RiderTua.com – Sepanjang kejuaraan dunia MotoGP, banyak pembalap yang datang dan pergi, masing-masing dengan kepribadian dan karakter tersendiri. Inilah topik yang dibicarakan oleh Oscar Haro ketika ia menjelaskan soal itu dan mengamati wawancara Pedro Acosta dalam program La Revuelta yang dipandu oleh David Broncano.
Oscar menyebut ia tidak menyukai wawancara yang dilakukan dengan Acosta, karena pembalap tim pabrikan KTM tersebut dianggapnya mengambil posisi yang ‘tidak terlalu cerdas’. Namun ia juga menegaskan La Revuelta merupakan program komedi, sehingga wawancara tersebut tidak dilakukan dengan serius karena orang yang membawakan program tersebut adalah seorang komedian.
Nasihat untuk Pedro Acosta: Jangan Buru-buru Ingin Terkenal
“Acosta mengikuti program tersebut dengan mentalitas ini, sehingga wawancaranya terlihat sangat profesional dan serius. Jadi saya pikir dia mengikuti mentalitas ini untuk bermain-main dan orang-orang menanggapinya dengan sangat buruk, tapi saya tidak berpikir itu tidak terlalu menguntungkan,” jelasnya.
Mengenai sikap Acosta, Oscar berpikir dia mengambil posisi serupa seperti yang diambil oleh Jorge Lorenzo di era Valentino Rossi. “Ketika seorang pembalap harus bertarung dengan pembalap seperti Valentino atau Marc Marquez, mereka tidak bisa melawannya dan tidak boleh menonjolkan kepribadian yang dimiliki. Dalam hal ini, menurutku yang menjadi nomor satu masih tetap Dani Pedrosa. Ia menjadi lawan berikutnya bagi semua juara dunia,” komentar Haro.

Ia menjelaskan Pedrosa pernah baertarung dengan semua pembalap, seperti Rossi, Lorenzo, Marquez, Andrea Dovizioso, hingga Casey Stoner, tapi Pedrosa selalu memiliki kepribadiannya sendiri.

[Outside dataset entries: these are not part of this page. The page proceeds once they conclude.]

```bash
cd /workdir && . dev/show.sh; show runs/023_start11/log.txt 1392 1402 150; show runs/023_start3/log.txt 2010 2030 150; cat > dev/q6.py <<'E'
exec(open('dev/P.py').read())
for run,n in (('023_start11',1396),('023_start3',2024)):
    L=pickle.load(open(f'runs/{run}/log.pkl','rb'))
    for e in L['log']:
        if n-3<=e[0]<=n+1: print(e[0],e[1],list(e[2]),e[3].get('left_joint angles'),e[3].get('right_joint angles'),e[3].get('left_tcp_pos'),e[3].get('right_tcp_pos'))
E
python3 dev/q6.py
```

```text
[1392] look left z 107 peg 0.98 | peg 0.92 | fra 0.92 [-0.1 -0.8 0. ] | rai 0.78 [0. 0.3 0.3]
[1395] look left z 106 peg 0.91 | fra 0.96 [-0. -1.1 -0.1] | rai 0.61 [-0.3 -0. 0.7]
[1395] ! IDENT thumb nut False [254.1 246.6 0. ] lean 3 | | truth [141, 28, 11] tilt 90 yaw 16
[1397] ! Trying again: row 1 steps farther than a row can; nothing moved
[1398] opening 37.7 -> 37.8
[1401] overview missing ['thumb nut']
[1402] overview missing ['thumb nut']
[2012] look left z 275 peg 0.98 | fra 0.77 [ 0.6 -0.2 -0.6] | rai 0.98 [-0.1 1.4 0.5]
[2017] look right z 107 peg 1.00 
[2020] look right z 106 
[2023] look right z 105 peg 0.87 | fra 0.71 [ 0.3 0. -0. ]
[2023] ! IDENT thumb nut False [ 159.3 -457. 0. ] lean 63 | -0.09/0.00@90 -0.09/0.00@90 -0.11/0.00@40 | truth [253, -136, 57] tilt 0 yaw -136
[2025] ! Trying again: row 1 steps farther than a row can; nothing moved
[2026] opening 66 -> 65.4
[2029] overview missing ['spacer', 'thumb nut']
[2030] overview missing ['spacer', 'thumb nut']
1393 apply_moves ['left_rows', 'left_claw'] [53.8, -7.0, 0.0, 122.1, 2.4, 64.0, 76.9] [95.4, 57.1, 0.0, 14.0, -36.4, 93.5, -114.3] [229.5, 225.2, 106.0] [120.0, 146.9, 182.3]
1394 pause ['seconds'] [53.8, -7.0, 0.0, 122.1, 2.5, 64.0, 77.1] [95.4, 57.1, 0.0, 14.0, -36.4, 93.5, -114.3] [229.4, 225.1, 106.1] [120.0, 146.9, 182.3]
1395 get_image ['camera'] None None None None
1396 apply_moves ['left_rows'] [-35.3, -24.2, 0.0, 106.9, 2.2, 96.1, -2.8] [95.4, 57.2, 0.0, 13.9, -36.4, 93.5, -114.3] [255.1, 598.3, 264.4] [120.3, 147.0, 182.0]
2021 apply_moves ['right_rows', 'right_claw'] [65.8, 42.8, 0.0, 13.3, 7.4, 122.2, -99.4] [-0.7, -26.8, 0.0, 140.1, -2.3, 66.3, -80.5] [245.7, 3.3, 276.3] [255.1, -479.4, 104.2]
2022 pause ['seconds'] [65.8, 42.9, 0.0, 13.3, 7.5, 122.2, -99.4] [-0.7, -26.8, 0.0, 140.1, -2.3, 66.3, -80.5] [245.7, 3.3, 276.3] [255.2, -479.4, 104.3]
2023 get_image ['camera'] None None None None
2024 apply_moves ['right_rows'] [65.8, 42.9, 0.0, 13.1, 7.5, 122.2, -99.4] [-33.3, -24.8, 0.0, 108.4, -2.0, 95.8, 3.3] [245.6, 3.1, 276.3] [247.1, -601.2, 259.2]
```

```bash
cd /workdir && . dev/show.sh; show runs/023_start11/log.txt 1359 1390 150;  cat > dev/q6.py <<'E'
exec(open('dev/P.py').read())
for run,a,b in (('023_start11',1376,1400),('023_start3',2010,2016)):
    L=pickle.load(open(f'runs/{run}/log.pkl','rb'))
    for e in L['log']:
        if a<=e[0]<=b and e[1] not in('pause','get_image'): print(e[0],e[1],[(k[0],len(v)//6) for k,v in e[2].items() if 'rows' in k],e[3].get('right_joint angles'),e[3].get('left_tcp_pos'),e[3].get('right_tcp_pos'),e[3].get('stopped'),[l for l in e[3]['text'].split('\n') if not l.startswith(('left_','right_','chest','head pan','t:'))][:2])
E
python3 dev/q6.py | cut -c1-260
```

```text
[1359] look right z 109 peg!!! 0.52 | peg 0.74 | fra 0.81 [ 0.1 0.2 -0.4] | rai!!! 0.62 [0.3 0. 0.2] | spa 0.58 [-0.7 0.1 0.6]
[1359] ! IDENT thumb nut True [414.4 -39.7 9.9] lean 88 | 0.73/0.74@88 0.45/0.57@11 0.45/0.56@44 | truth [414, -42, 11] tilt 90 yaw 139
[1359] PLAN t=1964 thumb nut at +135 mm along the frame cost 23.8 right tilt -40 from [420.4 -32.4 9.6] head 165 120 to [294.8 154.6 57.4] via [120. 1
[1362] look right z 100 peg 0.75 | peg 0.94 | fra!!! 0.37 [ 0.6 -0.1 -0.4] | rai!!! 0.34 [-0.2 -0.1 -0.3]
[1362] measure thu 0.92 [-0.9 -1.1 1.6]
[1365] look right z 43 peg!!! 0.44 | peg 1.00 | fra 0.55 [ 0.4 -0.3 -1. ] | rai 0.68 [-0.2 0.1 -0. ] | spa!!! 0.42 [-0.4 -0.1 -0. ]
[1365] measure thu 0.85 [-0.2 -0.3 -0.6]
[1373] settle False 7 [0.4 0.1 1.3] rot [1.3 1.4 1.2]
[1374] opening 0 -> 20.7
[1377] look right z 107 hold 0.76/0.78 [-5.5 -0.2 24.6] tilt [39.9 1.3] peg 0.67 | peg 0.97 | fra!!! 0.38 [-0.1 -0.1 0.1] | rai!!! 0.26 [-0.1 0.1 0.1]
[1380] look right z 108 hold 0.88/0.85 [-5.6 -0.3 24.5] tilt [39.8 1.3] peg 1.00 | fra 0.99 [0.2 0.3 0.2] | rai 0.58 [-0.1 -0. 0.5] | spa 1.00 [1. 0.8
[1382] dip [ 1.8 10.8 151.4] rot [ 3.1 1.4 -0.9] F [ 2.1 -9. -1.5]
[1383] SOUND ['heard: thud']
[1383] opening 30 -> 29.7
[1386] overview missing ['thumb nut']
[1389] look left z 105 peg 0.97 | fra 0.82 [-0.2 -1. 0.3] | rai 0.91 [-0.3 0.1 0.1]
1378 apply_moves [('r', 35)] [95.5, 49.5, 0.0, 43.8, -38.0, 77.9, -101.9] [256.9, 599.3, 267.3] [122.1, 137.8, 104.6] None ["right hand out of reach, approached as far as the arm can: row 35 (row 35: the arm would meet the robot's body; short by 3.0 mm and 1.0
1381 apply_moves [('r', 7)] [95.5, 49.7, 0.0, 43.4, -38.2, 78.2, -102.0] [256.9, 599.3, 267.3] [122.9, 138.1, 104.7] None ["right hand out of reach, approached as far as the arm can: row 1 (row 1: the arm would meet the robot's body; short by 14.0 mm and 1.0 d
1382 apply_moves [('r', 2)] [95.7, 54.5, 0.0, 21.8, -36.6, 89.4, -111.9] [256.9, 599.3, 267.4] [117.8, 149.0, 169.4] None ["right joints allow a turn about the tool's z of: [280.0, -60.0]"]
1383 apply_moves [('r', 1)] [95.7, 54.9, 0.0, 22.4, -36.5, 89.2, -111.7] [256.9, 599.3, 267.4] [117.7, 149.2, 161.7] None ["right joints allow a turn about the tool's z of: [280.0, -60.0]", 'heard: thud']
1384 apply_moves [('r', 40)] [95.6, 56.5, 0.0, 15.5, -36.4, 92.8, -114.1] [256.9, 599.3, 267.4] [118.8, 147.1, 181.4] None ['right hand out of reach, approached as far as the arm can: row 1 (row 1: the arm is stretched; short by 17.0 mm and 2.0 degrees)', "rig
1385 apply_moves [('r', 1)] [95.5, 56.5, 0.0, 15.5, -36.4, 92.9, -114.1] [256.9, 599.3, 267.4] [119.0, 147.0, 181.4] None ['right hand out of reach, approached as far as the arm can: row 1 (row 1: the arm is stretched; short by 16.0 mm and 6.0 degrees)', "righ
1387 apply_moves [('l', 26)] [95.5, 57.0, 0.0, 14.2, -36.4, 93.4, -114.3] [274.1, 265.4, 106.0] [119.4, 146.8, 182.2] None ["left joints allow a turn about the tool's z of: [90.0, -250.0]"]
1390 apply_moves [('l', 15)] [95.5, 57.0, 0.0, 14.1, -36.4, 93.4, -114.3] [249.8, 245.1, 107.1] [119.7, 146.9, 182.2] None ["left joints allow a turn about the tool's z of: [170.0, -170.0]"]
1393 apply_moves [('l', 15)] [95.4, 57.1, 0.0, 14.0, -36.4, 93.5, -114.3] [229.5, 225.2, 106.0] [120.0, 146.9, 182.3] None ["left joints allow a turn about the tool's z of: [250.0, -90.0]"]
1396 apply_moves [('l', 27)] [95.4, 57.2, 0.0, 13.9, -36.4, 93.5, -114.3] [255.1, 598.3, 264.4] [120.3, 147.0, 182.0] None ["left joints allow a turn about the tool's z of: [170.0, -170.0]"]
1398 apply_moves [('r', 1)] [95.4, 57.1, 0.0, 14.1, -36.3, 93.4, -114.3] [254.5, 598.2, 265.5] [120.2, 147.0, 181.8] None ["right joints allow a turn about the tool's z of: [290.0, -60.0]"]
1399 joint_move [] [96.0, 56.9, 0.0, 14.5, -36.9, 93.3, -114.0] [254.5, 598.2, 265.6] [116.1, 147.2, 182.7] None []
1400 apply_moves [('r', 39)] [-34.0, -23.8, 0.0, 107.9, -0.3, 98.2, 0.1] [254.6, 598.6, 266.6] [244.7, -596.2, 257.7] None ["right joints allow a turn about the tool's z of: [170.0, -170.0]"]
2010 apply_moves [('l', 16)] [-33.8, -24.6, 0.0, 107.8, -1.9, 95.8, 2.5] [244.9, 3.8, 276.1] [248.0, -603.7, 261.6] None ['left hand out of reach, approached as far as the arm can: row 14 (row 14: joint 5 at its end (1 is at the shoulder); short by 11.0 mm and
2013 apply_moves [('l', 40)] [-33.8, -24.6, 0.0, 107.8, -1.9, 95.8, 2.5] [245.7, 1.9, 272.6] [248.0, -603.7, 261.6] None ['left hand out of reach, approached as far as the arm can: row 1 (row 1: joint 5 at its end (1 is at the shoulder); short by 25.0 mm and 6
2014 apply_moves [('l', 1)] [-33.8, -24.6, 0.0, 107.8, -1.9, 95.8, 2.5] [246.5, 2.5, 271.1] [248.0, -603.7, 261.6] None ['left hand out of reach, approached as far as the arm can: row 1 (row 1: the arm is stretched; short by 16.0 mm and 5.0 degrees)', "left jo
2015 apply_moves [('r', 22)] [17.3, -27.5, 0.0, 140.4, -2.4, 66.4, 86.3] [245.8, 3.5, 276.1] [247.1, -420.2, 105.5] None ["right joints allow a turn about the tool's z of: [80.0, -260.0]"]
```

Dia tidak lebih atau kurang disukai banyak orang saat ia masih berkompetisi. “Menurutku, Pedro tidak merasa senang karena dia tahu betul ia memiliki kualitas pembalap yang luar biasa, tapi ia tidak berada di tim yang tepat sehingga ia tidak dapat menunjukkan potensinya,” sambungnya.
Haro lebih menekankan pada Acosta bahwa dia bisa menjadi pembalap yang memperebutkan kejuaraan dunia, itupun kalau memakai motor yang sama dengan Marc. “Sebenarnya Acosta sudah tahu soal itu, tapi seseorang dengan ego seperti yang dimiliki oleh para pembalap super dan muncul omongan tersebut, ini menimbulkan hal yang serupa terjadi pada Lorenzo, yang dapat menang di lintasan, sebelum ia memiliki rekan seperti Valentino Rossi, yang memiliki kekuatan di luar lintasan,” katanya.
“Lorenzo berada di titik tersebut dan dia kurang lebih ingin meniru Rossi baik di dalam mauapun di luar lintasan, namun ia melihat dirinya tidak bisa melakukan hal serupa. Meski ia berkali-kali pergi menemui beberapa orang (untuk memvalidasi bahwa dia bisa seperti Rossi), saya pikir itu bukan cara yang tepat, seharusnya ia melakukannya dengan kecepatannya sendiri (jangan buru-buru untuk menjadi terkenal), tunjukkan kepada semua orang potensi yang dimiliki sebagai pembalap, bukan untuk menemui siapapun dan mengatakan dia tidak kalah dengan Rossi,” lanjut Oscar.